Stocks 1st April 2017 1st June 2017 Performance
  Buy Price Holding Cost 31st May price Dividends received Current value + income Return
Indiabulls Housing Rs 998 253 Rs 252,494 Rs 1,160.60 Rs 2,277 Rs 295,908.8 17.19%
Hind Zinc Rs 291.10 338 Rs98,391.80 Rs 240.35 Rs 81,238.3 -17.43%
ONGC Rs 185.20 750 Rs 138,900 Rs 177 Rs 132,750 -4.43%
  10th May 2017        
Kitex Garment Rs 401 630 Rs 252,630 Rs 371.05 Rs 233,761.5 -7.46%
  18th May 2017        
Yes Bank Rs 1400 36 Rs 50,400 Rs 1431.35 Rs 51,528.6 2.24%
  29th May 2017        
Tech Mahindra Rs 360 491 Rs 176,760 Rs 390 Rs 191,490 8.33%
Lupin Rs 1090 92 Rs 100,280 1161 Rs 106,812 6.51%
Cash     Rs 192,894     Rs 195,171  
Total     Rs 1,262,749.80     Rs 1,286,383.20 1.87%
Nifty 500     7,995.05     8,350.95 4.45%


We are still underperforming the market returns because we did not found any good opportunities to allocate all of our cash. We also underperformed because of the poor performance of Hindustan Zinc and ONGC in the past two months.

Indiabulls Housing Finance

This is our star stock and we have covered this stock a lot on this blog from the past 2 years. We are happy with this stock and we might think to cut down our allocation after this month if it runs up more. Its stock price above Rs 1,300 enters into expensive zone.

Hindustan Zinc

We normally do not like to invest with the resource stocks. They are cyclical and it is impossible to predict the low and high levels of the cycle.

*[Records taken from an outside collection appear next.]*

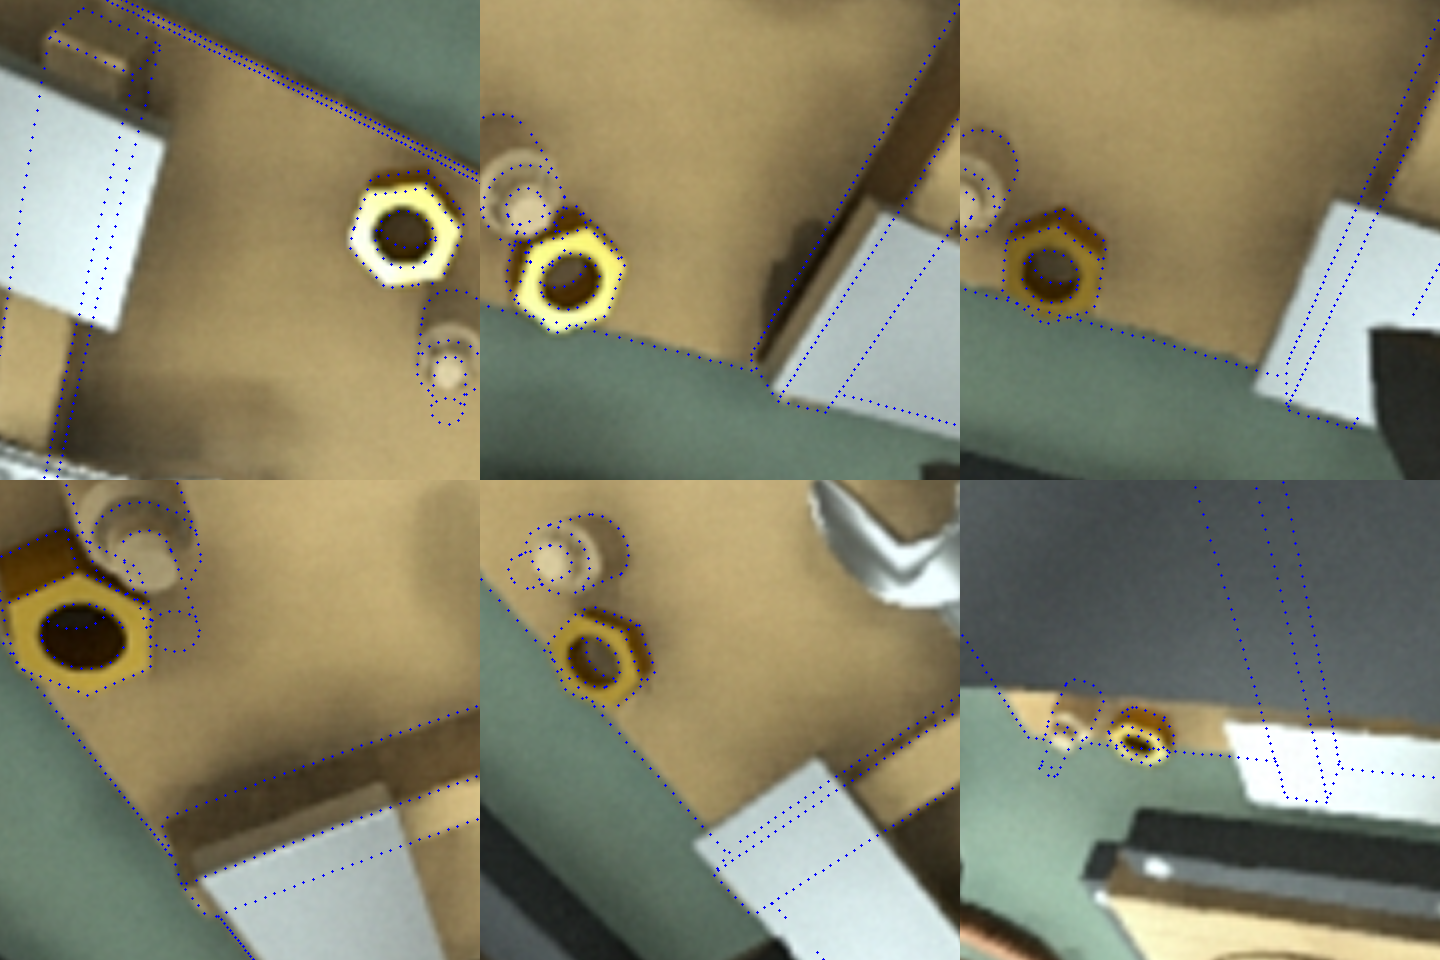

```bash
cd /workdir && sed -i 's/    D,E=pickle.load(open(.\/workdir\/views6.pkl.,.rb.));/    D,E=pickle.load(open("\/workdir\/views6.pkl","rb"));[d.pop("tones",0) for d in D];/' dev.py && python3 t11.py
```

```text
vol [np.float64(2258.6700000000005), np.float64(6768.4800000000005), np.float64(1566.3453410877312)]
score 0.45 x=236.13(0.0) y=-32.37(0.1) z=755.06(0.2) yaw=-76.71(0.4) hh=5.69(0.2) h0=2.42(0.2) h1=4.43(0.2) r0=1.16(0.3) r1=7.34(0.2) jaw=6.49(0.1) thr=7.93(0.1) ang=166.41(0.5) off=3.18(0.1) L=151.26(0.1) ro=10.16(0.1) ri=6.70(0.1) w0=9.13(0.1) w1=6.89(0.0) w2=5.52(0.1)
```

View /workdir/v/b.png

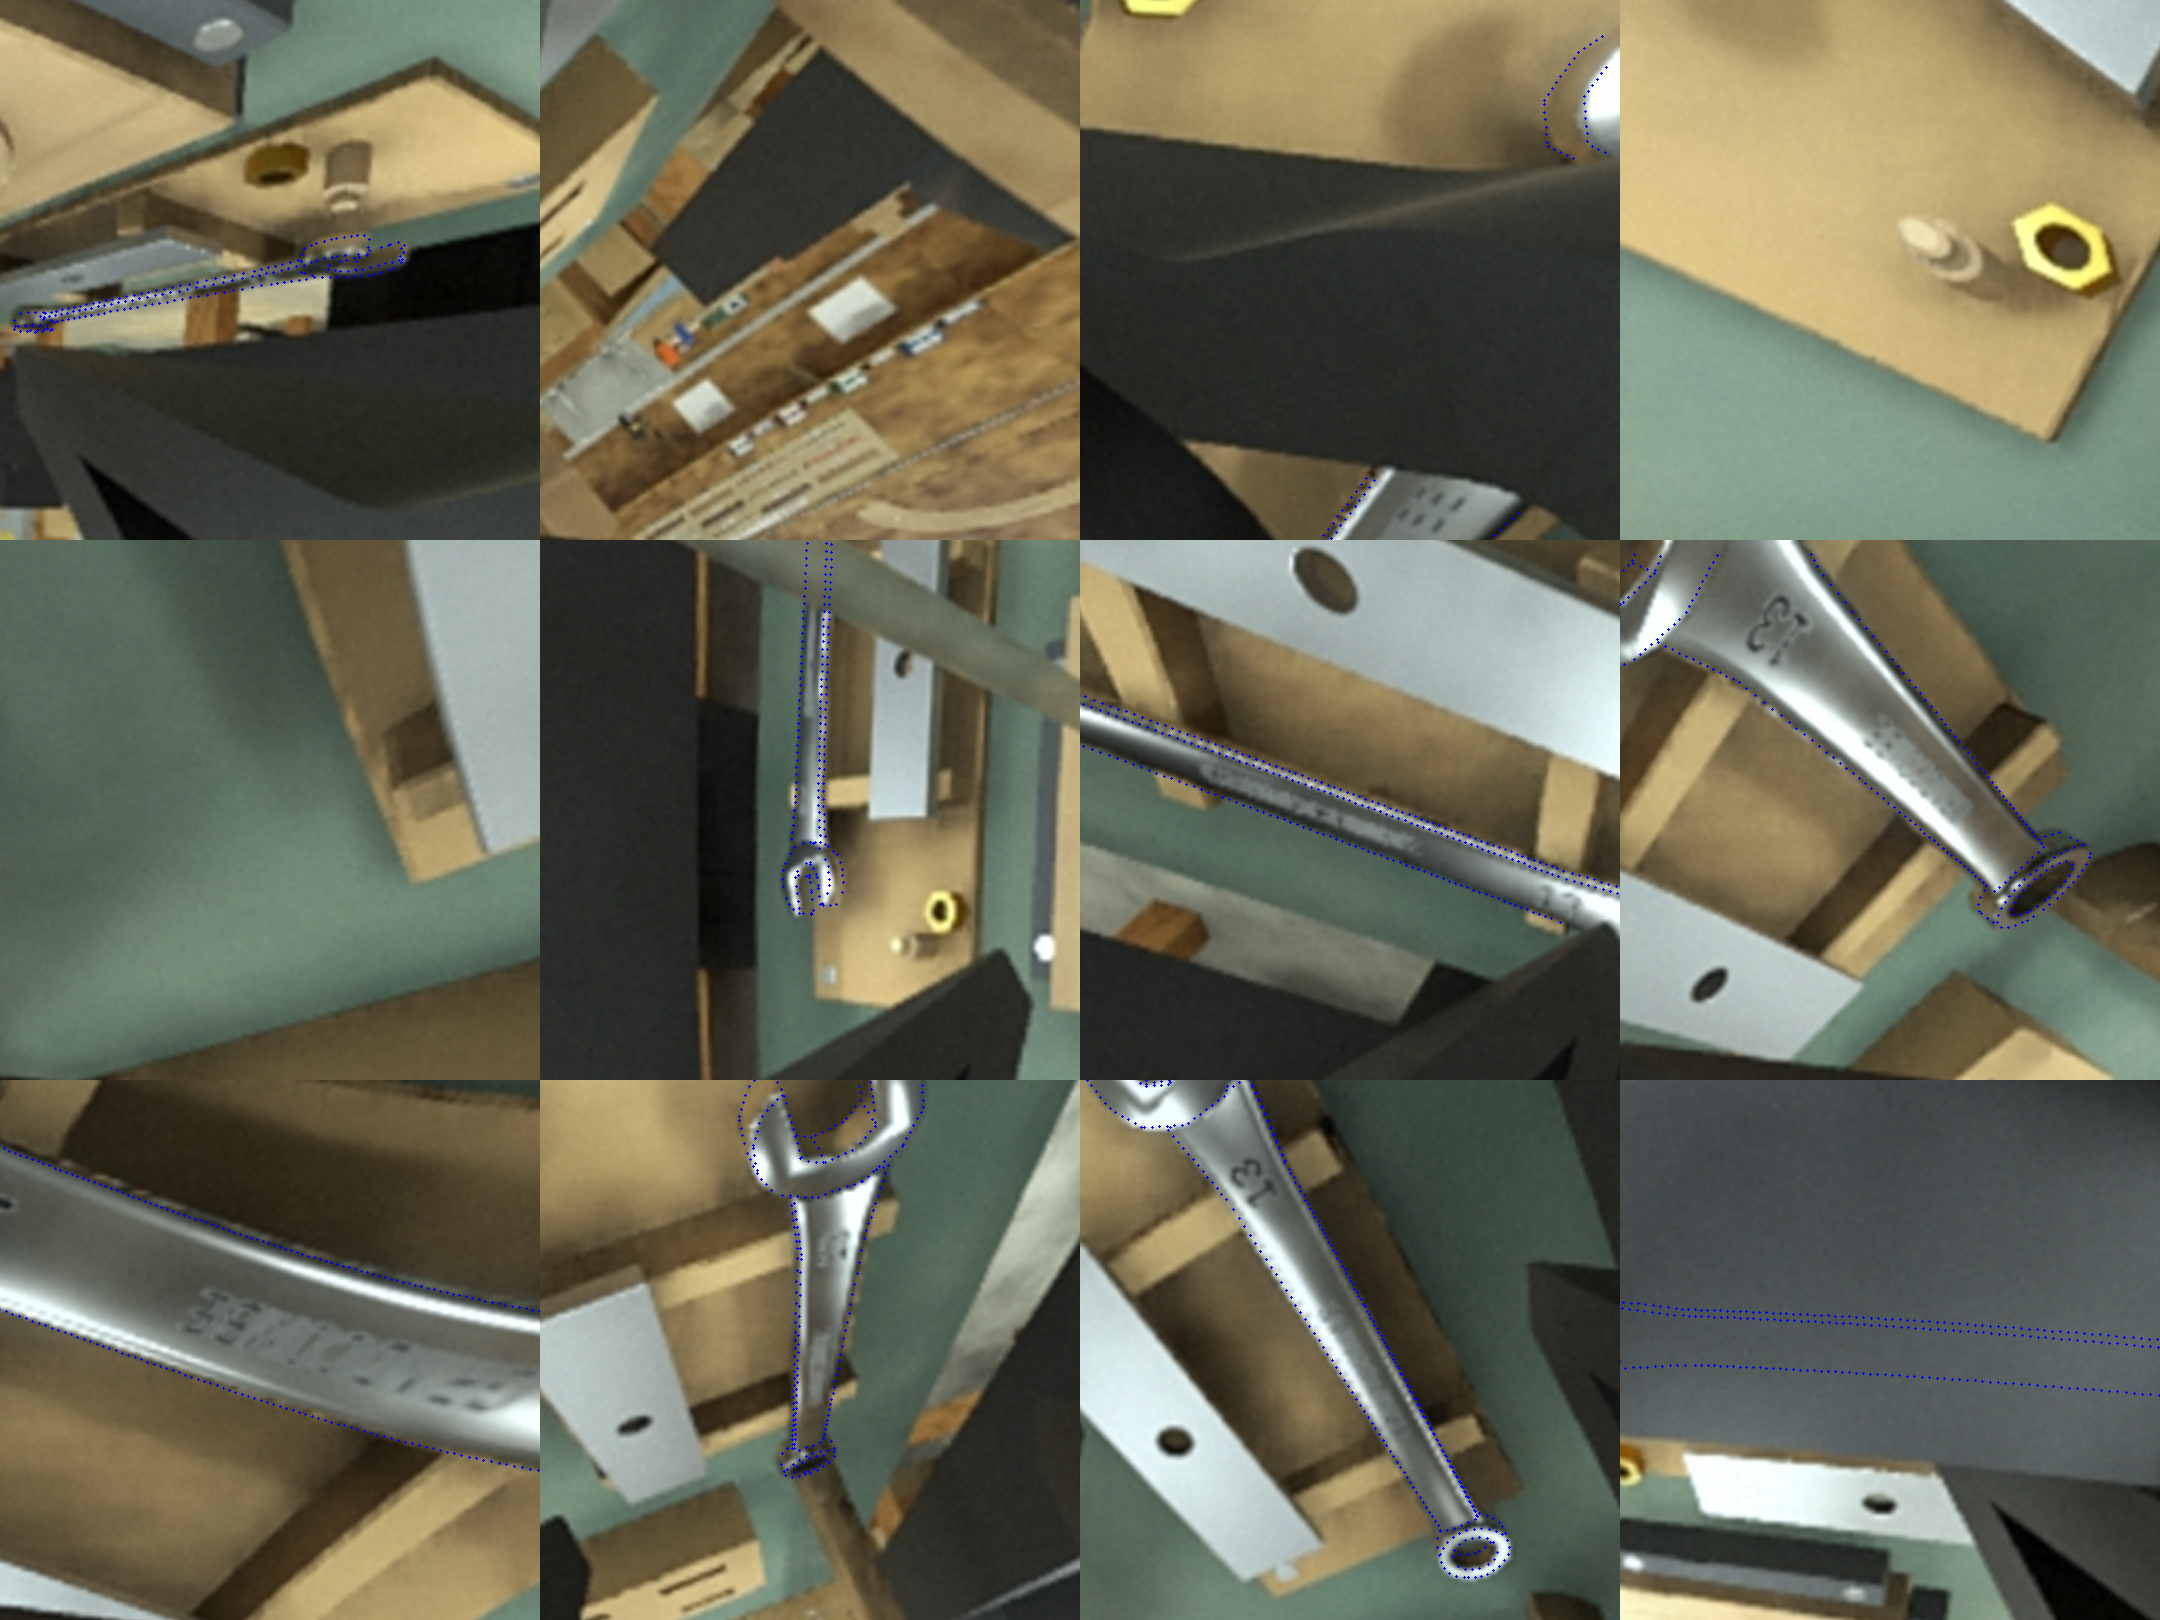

We also do not like hefty dividends that management is paying out to shareholders from the past two years. If they still continue same this financial year than for us this stock will be trading at very premium price and we will be the first to exit from it. If they don’t and Zinc price remains stable at current levels, then there is a room to make some money this financial year on Hindustan Zinc. We have covered this stock on our blog in the past.


Another resource stock and it looks little better than Hindustan Zinc because we might see a big increase in its volumes in gas production. Again it will only see earnings grow if prices of gas and oil stabilise. We think once the geopolitical concerns disappear then we might see some stability in its commodity prices.

Kitex Garment

Kitex Garment had a very bad last quarter and also the full financial year. This is again one of our star stock and we expect it to perform well this financial year. We think their revenues will grow fast because of their investments in the US subsidiary. Last year with USA elections, there was lot of uncertainty in front of Kitex Garments vendors and we did see the order books shrinking and inventories climbing up. We are looking forward for its first quarter results and expect them to be positive.

Yes Bank

There are few private banks trading at cheap price and we got an opportunity to accumulate few when its stock price fell on the news of GNPA’s. We have recently covered this stock and shared our views on this blog.

Tech Mahindra

Tech Mahindra is another stock who got beaten by market on its Q4 results. The results were bad but we think this stock is sitting on sweet spot to grow its earnings faster than its peers. There was a very good opportunity thrown by market in May and we just grabbed that opportunity.


Pharma and IT stocks are getting beaten in this high markets. Lupin is our favourite pharma stock and we have kept our eyes on it from the time it was trading around Rs 1,800. So we have seen its stock price to almost halve in past one year. We did not accumulate a lot because we think there is still a good chance for the stock price to fall further. But same time we did not wanted to lose the opportunity of not buying it when especially it is trading in our valuation zone.


With this 7 stocks in our portfolio and still holding close to 20% of our portfolio in cash, we think we will outperform this financial year against our past year performance. The only risk we see is with Hindustan Zinc and ONGC. I think it would have been wise if we bought Indiabulls housing only in April and wait for more opportunities to rise in the May. But we learn from our mistakes and it is still too early to come to the conclusion as there are still 10 long months to go in this financial year.